“We don’t know if President Putin made the decision to invade” Ukraine, Blinken said in remarks at the end of a North Atlantic Treaty Alliance meeting in Latvia. “We know that he is building the capacity to do it as soon as possible, if he so decides. So, despite the uncertainty as to intentions and timing, we must be prepared for all eventualities while at the same time. working for Russia to change course. ”
“We saw this playbook before in 2014, when Russia last invaded Ukraine, so like now, they dramatically increased the fighting forces near the border,” Blinken said. “Then as now, they have intensified the disinformation that Ukraine is the aggressor of planned and justified military action.”
The senior American diplomat once again warned that such action would entail “serious consequences”.
“We have made it clear to the Kremlin that we will respond resolutely, including with a series of high-impact economic measures that we have refrained from using in the past,” he said, adding that the alliance of the NATO is also “prepared to impose severe costs for further Russian aggression in Ukraine” and “prepared to strengthen its defenses on the eastern flank”.
“I will not explain the details today, we will probably share them over time with Moscow so that they can fully understand what is in danger, what the consequences would be if they commit another aggression against Ukraine” , said Blinken. . “And at the same time, we will work on all the details with our partners and allies.”
“A bad joke”
NATO Secretary General Jens Stoltenberg said in an interview with CNN’s Jim Sciutto that the alliance had “a wide range of options: economic sanctions, financial sanctions, political restrictions.”
Blinken’s remarks, his most forceful on the matter to date, come as he is due to meet Russian Foreign Minister Sergei Lavrov in Stockholm on Thursday, according to a State Department official.
Blinken will also meet Ukrainian Foreign Minister Dmytro Kuleba on the sidelines of the Ministerial Council meeting of the Organization for Security and Cooperation in Europe, the official said.
Blinken and Stoltenberg met just hours after Putin said he would seek talks with NATO to get assurances that the alliance will not expand east into Ukraine or deploy weapons near Russian borders. The day before, Putin said that NATO’s military expansion near Russia’s borders and any deployment of missile systems in Ukraine would cross a “red line”.
Asked about Putin’s remarks, Blinken said they would be “a bad joke if things weren’t so serious.”

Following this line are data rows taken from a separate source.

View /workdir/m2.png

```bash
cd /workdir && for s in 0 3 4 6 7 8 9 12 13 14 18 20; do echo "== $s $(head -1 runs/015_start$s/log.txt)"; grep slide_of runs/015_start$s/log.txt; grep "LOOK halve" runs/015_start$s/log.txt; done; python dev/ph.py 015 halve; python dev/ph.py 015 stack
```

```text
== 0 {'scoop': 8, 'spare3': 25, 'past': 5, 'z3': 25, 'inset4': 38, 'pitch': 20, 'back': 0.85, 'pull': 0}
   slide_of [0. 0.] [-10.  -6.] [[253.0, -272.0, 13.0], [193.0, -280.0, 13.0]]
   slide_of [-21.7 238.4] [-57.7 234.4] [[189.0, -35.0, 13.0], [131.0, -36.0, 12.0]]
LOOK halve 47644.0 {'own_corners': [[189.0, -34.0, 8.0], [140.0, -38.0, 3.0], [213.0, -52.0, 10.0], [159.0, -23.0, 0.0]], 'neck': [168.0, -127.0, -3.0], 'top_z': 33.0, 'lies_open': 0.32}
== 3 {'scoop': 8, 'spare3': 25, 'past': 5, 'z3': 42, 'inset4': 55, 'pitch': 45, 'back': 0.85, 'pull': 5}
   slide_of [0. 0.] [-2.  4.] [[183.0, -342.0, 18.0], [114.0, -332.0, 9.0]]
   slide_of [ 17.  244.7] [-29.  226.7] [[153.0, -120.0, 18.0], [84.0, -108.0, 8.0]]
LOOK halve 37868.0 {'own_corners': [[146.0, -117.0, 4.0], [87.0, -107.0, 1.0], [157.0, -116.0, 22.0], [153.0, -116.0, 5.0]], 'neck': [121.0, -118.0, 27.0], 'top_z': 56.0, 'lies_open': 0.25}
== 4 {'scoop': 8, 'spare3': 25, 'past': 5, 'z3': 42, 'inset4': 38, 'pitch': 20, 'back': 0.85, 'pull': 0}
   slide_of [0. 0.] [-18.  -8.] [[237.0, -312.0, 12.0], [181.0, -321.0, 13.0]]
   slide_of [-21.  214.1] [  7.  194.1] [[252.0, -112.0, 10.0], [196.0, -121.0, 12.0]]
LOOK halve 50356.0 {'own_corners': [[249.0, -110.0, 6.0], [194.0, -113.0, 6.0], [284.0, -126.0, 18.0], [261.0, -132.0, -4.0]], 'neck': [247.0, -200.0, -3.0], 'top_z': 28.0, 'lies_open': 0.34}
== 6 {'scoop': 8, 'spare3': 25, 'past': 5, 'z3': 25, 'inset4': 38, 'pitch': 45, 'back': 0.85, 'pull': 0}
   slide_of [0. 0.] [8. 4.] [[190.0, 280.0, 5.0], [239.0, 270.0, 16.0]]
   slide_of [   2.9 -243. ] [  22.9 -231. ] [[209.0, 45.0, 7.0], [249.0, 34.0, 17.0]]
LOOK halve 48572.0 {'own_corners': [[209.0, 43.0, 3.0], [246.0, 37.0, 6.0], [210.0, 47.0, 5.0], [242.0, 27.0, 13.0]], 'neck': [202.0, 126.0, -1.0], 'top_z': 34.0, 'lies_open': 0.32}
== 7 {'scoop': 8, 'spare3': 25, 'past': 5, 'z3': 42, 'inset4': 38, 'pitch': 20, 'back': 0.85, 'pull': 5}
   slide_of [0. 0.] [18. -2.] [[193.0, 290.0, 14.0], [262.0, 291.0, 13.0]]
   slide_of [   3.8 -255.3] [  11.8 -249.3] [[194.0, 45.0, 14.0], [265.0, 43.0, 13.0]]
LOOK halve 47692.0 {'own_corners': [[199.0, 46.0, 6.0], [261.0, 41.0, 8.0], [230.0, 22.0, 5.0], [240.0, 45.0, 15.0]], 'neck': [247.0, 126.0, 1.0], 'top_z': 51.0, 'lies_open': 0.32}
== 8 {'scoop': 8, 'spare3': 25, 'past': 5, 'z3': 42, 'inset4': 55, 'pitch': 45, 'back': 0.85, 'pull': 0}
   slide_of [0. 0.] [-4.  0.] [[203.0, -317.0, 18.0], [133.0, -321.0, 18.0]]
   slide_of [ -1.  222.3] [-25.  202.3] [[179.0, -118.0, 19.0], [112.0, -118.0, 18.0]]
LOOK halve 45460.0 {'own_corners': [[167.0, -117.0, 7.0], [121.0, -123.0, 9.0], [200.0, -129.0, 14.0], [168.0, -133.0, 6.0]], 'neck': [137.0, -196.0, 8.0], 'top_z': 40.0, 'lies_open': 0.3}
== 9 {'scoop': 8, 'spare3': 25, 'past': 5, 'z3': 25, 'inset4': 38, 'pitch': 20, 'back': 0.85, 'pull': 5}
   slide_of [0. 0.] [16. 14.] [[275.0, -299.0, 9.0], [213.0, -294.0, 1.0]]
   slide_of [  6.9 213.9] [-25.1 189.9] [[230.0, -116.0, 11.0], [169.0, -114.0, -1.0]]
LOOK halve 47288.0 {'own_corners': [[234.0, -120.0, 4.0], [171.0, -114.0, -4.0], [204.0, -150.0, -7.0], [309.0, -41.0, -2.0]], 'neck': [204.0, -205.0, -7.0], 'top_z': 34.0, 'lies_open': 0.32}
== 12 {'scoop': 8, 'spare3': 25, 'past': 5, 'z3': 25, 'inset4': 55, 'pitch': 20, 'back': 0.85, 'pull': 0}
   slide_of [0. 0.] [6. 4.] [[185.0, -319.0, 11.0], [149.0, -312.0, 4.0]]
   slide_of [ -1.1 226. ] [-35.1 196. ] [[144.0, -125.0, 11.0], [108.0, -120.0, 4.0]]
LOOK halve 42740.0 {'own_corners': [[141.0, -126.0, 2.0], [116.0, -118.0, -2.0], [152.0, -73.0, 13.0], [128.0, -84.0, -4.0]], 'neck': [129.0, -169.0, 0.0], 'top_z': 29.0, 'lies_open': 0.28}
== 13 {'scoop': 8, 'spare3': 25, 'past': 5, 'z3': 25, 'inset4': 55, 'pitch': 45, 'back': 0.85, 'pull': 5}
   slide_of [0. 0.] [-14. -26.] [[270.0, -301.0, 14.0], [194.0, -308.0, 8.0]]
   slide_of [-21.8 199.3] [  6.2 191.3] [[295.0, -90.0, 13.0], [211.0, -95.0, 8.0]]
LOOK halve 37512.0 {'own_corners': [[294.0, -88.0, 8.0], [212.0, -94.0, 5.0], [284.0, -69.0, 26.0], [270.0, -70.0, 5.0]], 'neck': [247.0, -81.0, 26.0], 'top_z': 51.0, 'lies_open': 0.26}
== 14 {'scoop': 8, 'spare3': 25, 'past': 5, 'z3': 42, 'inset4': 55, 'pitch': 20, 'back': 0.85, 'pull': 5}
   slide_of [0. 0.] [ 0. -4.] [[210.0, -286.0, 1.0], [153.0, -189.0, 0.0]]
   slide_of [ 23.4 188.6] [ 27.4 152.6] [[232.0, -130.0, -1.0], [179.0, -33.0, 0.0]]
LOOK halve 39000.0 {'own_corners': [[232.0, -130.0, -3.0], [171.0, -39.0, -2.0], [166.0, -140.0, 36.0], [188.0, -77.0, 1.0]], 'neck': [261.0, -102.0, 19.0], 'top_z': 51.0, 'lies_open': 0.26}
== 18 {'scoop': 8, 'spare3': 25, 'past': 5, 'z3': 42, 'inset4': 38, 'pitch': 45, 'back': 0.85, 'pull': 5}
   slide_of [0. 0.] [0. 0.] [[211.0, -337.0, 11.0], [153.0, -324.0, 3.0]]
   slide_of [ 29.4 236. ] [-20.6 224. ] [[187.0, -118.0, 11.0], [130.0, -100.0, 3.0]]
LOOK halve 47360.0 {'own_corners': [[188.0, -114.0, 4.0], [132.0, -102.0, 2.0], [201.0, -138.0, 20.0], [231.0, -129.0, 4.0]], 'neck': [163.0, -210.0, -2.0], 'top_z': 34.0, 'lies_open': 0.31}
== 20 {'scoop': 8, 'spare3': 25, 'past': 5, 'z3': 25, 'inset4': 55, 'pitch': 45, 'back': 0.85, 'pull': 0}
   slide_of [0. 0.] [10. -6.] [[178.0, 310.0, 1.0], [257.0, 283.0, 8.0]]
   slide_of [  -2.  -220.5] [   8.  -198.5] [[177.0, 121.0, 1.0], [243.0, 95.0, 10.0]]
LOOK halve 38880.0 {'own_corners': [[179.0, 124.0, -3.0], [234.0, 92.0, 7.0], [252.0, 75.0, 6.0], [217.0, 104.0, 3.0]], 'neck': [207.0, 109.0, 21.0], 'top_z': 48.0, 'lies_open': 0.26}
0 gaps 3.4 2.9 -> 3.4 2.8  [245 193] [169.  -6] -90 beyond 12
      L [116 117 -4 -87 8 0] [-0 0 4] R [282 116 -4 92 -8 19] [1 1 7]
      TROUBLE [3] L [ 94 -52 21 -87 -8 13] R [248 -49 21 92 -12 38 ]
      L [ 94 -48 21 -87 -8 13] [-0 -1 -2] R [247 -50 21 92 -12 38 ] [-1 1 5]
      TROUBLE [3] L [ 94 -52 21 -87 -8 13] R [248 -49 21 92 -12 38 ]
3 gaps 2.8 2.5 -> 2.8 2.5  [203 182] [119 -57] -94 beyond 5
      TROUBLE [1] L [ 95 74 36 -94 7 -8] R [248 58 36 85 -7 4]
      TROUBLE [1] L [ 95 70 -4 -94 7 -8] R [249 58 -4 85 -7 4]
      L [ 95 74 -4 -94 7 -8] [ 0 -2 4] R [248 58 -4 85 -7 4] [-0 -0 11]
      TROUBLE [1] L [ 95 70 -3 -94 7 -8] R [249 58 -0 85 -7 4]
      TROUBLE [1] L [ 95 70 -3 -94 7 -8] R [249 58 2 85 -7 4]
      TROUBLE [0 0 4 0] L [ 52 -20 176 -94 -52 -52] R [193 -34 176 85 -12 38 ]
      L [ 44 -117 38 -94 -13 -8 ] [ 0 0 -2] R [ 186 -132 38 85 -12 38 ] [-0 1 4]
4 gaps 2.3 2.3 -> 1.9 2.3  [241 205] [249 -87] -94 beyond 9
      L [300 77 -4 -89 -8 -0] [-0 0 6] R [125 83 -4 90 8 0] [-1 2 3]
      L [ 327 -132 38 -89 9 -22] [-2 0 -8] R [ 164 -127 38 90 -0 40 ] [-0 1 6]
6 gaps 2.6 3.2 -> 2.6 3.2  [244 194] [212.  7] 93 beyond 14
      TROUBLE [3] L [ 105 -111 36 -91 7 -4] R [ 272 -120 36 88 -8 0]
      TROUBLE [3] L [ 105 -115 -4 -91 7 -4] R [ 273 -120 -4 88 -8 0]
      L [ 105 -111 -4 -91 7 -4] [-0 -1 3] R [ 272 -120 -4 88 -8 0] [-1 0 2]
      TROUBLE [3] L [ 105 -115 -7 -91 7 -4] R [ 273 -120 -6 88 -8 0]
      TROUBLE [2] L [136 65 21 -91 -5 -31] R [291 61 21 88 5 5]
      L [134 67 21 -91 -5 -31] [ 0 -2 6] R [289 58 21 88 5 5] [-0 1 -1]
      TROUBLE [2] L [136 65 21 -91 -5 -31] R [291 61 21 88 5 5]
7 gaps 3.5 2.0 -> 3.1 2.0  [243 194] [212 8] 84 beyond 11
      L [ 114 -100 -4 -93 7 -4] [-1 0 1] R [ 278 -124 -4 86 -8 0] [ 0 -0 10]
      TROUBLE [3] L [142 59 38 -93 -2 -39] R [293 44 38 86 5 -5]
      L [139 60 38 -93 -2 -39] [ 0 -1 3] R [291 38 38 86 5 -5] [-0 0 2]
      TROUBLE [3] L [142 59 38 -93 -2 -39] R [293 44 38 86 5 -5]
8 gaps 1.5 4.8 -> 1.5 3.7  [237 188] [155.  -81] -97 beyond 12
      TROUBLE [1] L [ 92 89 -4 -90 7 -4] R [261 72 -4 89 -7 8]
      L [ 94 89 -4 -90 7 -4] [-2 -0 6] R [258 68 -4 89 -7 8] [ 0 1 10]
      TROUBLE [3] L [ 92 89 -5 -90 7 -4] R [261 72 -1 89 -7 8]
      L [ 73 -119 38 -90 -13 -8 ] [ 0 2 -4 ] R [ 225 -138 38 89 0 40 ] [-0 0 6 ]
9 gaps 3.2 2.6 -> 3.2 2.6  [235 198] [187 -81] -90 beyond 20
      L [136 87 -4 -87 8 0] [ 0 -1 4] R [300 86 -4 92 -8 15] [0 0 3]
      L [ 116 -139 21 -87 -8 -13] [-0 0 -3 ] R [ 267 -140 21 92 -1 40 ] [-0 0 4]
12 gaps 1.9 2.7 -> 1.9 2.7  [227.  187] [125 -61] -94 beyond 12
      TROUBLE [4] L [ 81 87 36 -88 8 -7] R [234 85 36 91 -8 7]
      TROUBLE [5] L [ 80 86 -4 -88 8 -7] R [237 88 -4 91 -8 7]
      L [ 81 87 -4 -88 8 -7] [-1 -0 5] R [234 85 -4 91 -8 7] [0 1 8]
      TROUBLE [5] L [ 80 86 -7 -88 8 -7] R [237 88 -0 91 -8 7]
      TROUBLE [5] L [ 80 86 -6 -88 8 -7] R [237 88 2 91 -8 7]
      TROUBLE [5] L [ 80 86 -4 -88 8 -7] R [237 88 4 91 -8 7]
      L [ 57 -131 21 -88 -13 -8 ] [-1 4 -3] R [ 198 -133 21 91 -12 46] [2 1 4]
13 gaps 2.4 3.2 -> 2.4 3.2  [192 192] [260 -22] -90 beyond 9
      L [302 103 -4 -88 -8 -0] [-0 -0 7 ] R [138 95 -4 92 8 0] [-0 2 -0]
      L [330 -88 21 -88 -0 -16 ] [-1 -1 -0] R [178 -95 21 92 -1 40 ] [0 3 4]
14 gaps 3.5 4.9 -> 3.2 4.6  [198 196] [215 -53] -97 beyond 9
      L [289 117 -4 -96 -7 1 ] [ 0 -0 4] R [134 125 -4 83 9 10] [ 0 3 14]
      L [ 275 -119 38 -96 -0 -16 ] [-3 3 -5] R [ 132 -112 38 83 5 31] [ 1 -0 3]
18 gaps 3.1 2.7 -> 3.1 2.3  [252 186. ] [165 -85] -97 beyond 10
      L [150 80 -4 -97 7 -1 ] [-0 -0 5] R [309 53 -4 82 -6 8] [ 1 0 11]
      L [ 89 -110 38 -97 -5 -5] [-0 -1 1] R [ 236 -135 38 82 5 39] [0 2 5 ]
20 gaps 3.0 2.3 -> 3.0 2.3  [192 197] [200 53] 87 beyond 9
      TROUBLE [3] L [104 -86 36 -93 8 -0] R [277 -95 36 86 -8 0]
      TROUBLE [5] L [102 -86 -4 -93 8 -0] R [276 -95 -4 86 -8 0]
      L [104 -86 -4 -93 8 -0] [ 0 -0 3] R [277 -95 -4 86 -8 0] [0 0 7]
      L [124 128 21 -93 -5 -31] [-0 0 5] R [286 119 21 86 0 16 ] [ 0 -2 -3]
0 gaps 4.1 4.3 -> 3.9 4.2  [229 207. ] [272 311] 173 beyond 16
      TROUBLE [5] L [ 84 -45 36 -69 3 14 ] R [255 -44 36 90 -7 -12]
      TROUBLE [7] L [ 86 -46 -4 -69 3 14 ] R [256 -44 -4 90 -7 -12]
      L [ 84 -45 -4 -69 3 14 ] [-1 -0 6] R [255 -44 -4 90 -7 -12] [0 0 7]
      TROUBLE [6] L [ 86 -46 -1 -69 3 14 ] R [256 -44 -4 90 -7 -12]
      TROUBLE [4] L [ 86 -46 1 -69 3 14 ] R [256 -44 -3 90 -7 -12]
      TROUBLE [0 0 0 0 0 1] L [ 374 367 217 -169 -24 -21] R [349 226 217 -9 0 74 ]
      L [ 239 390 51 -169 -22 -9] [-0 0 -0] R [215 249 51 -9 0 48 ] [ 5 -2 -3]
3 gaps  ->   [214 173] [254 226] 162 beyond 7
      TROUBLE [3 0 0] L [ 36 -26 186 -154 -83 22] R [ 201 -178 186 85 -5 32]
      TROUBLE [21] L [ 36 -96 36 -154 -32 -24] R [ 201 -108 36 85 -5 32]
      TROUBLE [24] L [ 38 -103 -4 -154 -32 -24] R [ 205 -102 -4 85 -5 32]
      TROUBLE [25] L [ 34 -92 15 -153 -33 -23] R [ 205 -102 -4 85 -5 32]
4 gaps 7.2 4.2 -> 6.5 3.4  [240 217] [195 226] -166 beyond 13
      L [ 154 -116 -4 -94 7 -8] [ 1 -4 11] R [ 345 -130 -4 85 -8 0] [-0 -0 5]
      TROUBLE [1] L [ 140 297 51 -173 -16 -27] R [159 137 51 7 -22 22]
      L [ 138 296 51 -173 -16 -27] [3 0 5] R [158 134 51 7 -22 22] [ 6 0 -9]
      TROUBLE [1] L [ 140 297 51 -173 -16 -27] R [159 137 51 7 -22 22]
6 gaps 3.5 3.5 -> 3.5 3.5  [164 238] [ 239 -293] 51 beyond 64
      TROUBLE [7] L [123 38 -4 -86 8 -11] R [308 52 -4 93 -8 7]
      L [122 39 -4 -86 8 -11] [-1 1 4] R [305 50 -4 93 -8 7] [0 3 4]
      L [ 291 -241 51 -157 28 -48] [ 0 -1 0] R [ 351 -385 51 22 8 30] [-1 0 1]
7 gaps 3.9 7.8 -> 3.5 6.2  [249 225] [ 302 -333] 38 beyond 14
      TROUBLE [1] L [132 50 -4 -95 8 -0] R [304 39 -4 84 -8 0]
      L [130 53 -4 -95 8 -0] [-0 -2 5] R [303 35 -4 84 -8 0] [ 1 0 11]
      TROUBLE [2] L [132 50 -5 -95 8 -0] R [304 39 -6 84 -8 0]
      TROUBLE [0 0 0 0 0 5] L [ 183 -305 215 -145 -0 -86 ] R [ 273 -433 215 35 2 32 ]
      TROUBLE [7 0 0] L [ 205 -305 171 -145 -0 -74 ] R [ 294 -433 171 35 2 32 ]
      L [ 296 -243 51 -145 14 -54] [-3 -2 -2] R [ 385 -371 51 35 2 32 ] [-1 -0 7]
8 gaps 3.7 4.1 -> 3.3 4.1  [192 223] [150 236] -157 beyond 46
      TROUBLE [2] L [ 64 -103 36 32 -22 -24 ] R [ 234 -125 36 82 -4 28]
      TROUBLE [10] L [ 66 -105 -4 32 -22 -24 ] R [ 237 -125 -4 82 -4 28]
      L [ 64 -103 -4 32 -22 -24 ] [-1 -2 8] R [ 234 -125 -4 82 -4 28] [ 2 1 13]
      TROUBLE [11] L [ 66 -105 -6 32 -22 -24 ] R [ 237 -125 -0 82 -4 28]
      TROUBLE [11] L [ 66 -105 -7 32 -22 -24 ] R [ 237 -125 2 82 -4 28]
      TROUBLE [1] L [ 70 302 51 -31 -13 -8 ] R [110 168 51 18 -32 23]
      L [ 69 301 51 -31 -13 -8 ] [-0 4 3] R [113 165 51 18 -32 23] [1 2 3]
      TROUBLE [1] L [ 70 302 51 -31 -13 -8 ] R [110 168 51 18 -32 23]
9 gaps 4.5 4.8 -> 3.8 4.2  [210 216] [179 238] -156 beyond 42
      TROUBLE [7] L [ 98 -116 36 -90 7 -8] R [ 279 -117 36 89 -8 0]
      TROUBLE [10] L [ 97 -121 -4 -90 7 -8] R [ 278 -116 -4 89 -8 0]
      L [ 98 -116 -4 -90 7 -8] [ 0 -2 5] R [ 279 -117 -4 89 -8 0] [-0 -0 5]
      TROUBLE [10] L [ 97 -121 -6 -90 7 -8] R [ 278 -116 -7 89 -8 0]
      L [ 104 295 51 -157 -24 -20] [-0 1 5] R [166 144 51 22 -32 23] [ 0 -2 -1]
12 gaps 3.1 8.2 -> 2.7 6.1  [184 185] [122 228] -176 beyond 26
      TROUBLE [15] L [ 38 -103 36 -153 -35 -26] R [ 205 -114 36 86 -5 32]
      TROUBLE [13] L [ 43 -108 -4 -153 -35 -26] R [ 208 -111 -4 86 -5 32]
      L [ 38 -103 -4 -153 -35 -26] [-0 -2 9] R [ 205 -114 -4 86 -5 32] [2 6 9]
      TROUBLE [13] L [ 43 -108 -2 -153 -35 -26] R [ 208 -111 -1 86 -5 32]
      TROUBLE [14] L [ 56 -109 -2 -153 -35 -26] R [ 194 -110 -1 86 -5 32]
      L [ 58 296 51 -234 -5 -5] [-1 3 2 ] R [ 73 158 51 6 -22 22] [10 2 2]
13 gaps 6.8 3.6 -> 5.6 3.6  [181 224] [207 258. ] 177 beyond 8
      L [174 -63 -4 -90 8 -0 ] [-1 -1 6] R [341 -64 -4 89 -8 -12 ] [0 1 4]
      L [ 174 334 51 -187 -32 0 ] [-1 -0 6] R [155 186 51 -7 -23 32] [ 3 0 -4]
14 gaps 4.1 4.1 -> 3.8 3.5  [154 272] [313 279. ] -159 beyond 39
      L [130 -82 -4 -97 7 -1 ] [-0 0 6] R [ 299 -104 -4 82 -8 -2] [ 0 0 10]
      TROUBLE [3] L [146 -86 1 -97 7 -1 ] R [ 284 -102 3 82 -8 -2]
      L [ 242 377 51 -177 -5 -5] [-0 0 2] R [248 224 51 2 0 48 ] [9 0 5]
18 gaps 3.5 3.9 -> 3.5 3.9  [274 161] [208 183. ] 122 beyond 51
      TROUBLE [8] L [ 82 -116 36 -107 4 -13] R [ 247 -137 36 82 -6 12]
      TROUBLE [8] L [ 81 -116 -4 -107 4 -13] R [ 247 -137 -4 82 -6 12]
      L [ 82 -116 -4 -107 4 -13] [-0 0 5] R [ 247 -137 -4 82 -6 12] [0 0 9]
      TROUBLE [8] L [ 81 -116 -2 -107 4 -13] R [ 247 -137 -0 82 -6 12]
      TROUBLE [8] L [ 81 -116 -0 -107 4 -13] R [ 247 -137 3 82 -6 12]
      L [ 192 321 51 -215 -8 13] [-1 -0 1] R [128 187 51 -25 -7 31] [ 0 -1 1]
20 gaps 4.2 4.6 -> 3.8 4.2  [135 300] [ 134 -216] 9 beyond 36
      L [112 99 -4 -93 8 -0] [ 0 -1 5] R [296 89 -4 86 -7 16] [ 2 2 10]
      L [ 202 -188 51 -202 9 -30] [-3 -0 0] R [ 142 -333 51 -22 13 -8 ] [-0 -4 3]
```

Referring to NATO, Blinken said that “as a defensive alliance we are not a threat to Russia. We have no aggressive intention towards Russia. measures to protect alliance members as well as to help our partners set up defensive needs, so that they can defend themselves properly against aggression, ”said Blinken. “This is the purpose of the Alliance.”
“The idea that Ukraine poses a threat to Russia, or for that matter that NATO poses a threat to Russia, is deeply flawed and mistaken,” Blinken added.
Stoltenberg told CNN that after Russia’s first invasion of Ukraine, NATO reinforced its defenses “with combat-ready battle groups in the eastern part of the alliance, in the Baltic countries, in Latvia. … but also in the Black Sea region “.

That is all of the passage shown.